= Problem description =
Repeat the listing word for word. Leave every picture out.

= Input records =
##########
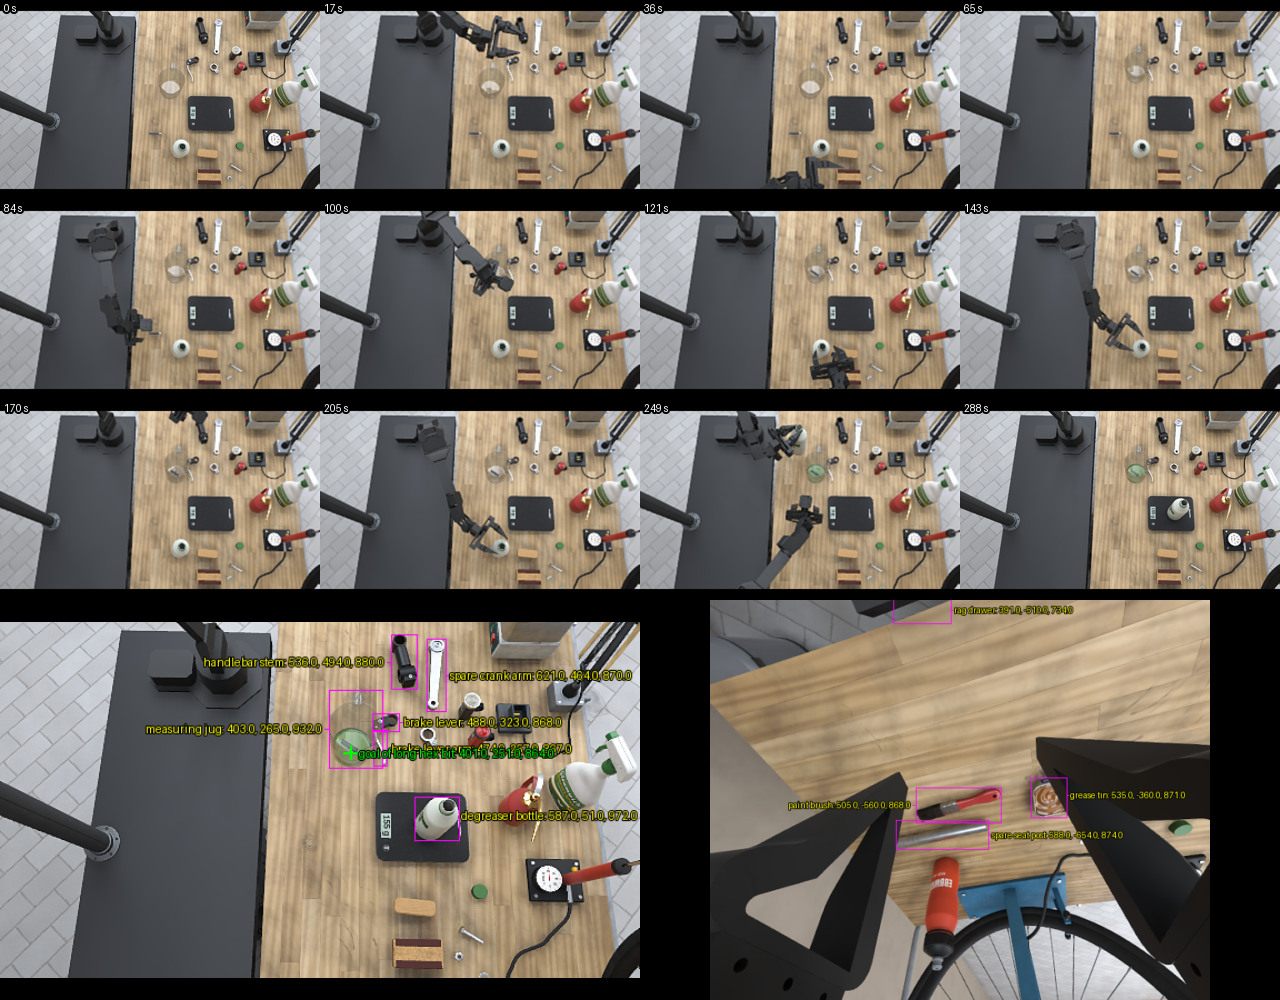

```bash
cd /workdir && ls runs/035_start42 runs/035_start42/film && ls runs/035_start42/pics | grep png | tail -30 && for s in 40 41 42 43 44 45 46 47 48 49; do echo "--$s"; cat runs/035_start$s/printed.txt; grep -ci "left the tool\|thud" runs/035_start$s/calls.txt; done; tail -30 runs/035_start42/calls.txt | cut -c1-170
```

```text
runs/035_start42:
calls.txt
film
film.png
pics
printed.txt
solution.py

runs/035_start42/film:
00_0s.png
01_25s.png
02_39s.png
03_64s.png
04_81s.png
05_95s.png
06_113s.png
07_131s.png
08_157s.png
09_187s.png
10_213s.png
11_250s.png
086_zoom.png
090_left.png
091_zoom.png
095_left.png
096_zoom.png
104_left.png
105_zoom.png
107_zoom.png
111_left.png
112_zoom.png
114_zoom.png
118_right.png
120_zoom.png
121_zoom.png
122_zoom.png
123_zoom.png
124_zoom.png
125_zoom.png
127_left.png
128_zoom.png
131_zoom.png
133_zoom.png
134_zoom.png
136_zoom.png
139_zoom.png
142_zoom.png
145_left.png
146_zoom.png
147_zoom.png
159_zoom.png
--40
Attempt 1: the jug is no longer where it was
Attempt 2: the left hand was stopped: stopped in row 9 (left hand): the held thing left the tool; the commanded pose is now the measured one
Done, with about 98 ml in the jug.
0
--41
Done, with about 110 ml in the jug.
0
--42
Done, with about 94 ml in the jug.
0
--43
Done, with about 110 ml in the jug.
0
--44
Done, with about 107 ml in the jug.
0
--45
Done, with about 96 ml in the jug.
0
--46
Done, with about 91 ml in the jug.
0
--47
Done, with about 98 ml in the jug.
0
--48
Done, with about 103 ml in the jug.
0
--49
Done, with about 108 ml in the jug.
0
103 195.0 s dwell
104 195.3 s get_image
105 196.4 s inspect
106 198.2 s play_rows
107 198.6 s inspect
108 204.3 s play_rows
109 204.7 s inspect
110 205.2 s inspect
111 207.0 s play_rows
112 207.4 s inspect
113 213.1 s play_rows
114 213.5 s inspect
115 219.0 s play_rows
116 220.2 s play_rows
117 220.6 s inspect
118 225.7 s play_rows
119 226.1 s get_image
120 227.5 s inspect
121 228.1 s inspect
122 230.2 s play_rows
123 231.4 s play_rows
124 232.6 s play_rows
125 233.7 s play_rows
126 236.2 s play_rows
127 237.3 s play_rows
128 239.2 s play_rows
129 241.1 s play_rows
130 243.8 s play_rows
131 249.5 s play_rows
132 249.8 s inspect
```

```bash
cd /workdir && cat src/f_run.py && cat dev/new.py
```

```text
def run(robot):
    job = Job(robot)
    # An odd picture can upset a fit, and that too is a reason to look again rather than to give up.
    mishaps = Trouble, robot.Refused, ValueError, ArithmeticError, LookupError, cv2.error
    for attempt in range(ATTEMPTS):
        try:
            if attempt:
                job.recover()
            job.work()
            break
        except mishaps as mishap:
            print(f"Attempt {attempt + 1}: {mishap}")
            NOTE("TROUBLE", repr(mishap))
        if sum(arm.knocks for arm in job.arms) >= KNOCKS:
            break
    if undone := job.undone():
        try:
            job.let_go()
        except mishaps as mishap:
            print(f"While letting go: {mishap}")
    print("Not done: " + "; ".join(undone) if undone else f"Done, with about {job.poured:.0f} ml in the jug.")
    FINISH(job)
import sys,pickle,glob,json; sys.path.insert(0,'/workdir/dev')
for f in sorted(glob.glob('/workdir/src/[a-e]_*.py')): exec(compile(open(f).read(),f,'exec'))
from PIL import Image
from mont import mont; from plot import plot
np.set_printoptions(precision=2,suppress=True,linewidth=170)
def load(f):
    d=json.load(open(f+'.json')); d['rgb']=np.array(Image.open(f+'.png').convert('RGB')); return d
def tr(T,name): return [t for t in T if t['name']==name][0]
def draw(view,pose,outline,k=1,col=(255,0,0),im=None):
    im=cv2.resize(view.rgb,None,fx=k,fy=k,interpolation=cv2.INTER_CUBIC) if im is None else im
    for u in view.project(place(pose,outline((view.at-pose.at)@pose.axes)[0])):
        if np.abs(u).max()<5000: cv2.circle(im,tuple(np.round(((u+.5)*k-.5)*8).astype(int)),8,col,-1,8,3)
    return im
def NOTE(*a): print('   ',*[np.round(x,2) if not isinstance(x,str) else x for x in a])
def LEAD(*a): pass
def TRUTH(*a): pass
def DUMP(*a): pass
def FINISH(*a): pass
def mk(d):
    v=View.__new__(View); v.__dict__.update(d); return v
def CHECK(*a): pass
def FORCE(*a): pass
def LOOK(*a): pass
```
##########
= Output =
```bash
cd /workdir && ls runs/035_start42 runs/035_start42/film && ls runs/035_start42/pics | grep png | tail -30 && for s in 40 41 42 43 44 45 46 47 48 49; do echo "--$s"; cat runs/035_start$s/printed.txt; grep -ci "left the tool\|thud" runs/035_start$s/calls.txt; done; tail -30 runs/035_start42/calls.txt | cut -c1-170
```

```text
runs/035_start42:
calls.txt
film
film.png
pics
printed.txt
solution.py

runs/035_start42/film:
00_0s.png
01_25s.png
02_39s.png
03_64s.png
04_81s.png
05_95s.png
06_113s.png
07_131s.png
08_157s.png
09_187s.png
10_213s.png
11_250s.png
086_zoom.png
090_left.png
091_zoom.png
095_left.png
096_zoom.png
104_left.png
105_zoom.png
107_zoom.png
111_left.png
112_zoom.png
114_zoom.png
118_right.png
120_zoom.png
121_zoom.png
122_zoom.png
123_zoom.png
124_zoom.png
125_zoom.png
127_left.png
128_zoom.png
131_zoom.png
133_zoom.png
134_zoom.png
136_zoom.png
139_zoom.png
142_zoom.png
145_left.png
146_zoom.png
147_zoom.png
159_zoom.png
--40
Attempt 1: the jug is no longer where it was
Attempt 2: the left hand was stopped: stopped in row 9 (left hand): the held thing left the tool; the commanded pose is now the measured one
Done, with about 98 ml in the jug.
0
--41
Done, with about 110 ml in the jug.
0
--42
Done, with about 94 ml in the jug.
0
--43
Done, with about 110 ml in the jug.
0
--44
Done, with about 107 ml in the jug.
0
--45
Done, with about 96 ml in the jug.
0
--46
Done, with about 91 ml in the jug.
0
--47
Done, with about 98 ml in the jug.
0
--48
Done, with about 103 ml in the jug.
0
--49
Done, with about 108 ml in the jug.
0
103 195.0 s dwell
104 195.3 s get_image
105 196.4 s inspect
106 198.2 s play_rows
107 198.6 s inspect
108 204.3 s play_rows
109 204.7 s inspect
110 205.2 s inspect
111 207.0 s play_rows
112 207.4 s inspect
113 213.1 s play_rows
114 213.5 s inspect
115 219.0 s play_rows
116 220.2 s play_rows
117 220.6 s inspect
118 225.7 s play_rows
119 226.1 s get_image
120 227.5 s inspect
121 228.1 s inspect
122 230.2 s play_rows
123 231.4 s play_rows
124 232.6 s play_rows
125 233.7 s play_rows
126 236.2 s play_rows
127 237.3 s play_rows
128 239.2 s play_rows
129 241.1 s play_rows
130 243.8 s play_rows
131 249.5 s play_rows
132 249.8 s inspect
```

```bash
cd /workdir && cat src/f_run.py && cat dev/new.py
```

```text
def run(robot):
    job = Job(robot)
    # An odd picture can upset a fit, and that too is a reason to look again rather than to give up.
    mishaps = Trouble, robot.Refused, ValueError, ArithmeticError, LookupError, cv2.error
    for attempt in range(ATTEMPTS):
        try:
            if attempt:
                job.recover()
            job.work()
            break
        except mishaps as mishap:
            print(f"Attempt {attempt + 1}: {mishap}")
            NOTE("TROUBLE", repr(mishap))
        if sum(arm.knocks for arm in job.arms) >= KNOCKS:
            break
    if undone := job.undone():
        try:
            job.let_go()
        except mishaps as mishap:
            print(f"While letting go: {mishap}")
    print("Not done: " + "; ".join(undone) if undone else f"Done, with about {job.poured:.0f} ml in the jug.")
    FINISH(job)
import sys,pickle,glob,json; sys.path.insert(0,'/workdir/dev')
for f in sorted(glob.glob('/workdir/src/[a-e]_*.py')): exec(compile(open(f).read(),f,'exec'))
from PIL import Image
from mont import mont; from plot import plot
np.set_printoptions(precision=2,suppress=True,linewidth=170)
def load(f):
    d=json.load(open(f+'.json')); d['rgb']=np.array(Image.open(f+'.png').convert('RGB')); return d
def tr(T,name): return [t for t in T if t['name']==name][0]
def draw(view,pose,outline,k=1,col=(255,0,0),im=None):
    im=cv2.resize(view.rgb,None,fx=k,fy=k,interpolation=cv2.INTER_CUBIC) if im is None else im
    for u in view.project(place(pose,outline((view.at-pose.at)@pose.axes)[0])):
        if np.abs(u).max()<5000: cv2.circle(im,tuple(np.round(((u+.5)*k-.5)*8).astype(int)),8,col,-1,8,3)
    return im
def NOTE(*a): print('   ',*[np.round(x,2) if not isinstance(x,str) else x for x in a])
def LEAD(*a): pass
def TRUTH(*a): pass
def DUMP(*a): pass
def FINISH(*a): pass
def mk(d):
    v=View.__new__(View); v.__dict__.update(d); return v
def CHECK(*a): pass
def FORCE(*a): pass
def LOOK(*a): pass
```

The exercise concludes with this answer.